Я не претендую на верность политологического анализа, но могу сказать, что знала еще в 2015 году: эти выборы не будут такими, как всегда. В предыдущую президентскую кампанию мне приходилось всеми возможными способами убеждать людей выражать свою лояльность режиму в Беларуси — в силу своих должностных на тот момент обязанностей.
Уже в 2015-м в Беларуси всё было на грани: и степень недоверия, и степень недовольства проводимой политикой, своим экономическим положением и уровнем свободы слова. Но вся выстроившаяся вертикаль государственной власти на тот момент уже настолько жестко зачистила все способы самовыражения, что даже системной оппозиции как таковой не было
[Два года назад] я просто уехала в Петербург — с дочерью и двумя чемоданами. Но в стороне остаться не смогла. Так как сейчас я не могу поехать на родину и принять участие в мирных акциях протеста, то приходится выражать солидарность с родными у посольства.
Вообще, я не собиралась выходить на акции [в Петербурге]. Но когда увидела 3 тысячи человек, стоящих в очереди [на избирательный участок в Петербурге], многие из которых не смогли проголосовать, то поняла, что возмущение нужно выразить. То, что люди стали собираться ежевечерне, это стихийная самоорганизация. Для многих это единственный способ выражения своей позиции и солидарности с белорусами.

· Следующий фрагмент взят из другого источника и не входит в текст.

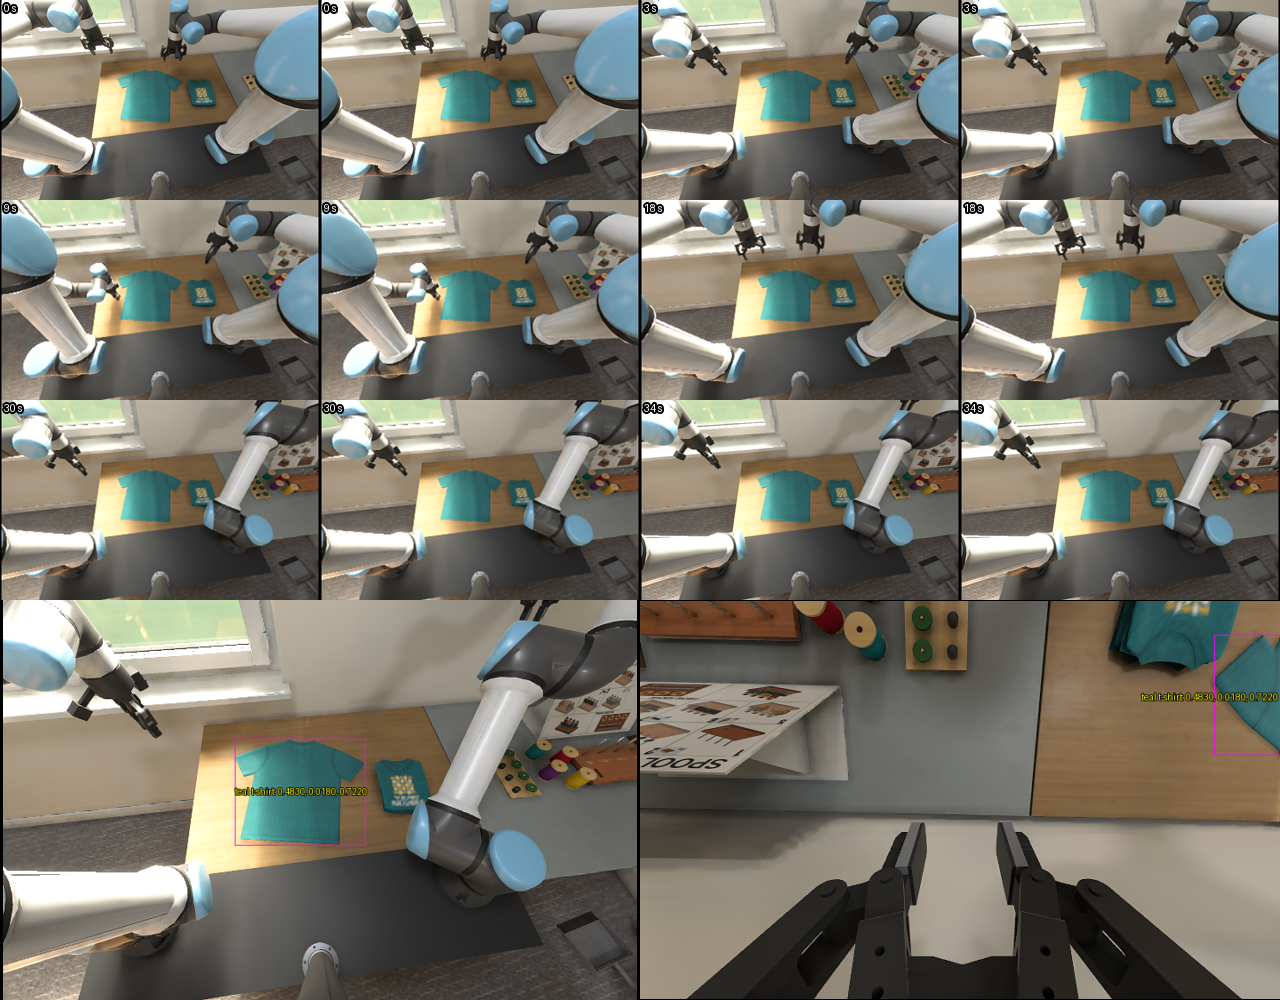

Прямо сейчас у стен посольства в Петербурге образуется настоящее белорусское землячество. Здесь нет деструктивных посылов: люди просто поддерживают друг друга, делятся информацией. Кто приносит кофе, кто воду, кто печеньки, кто цветы. Как ни странно, бессилие и крайняя степень угнетения человеческой потребности в свободе слова и защите жизни выражается именно таким образом.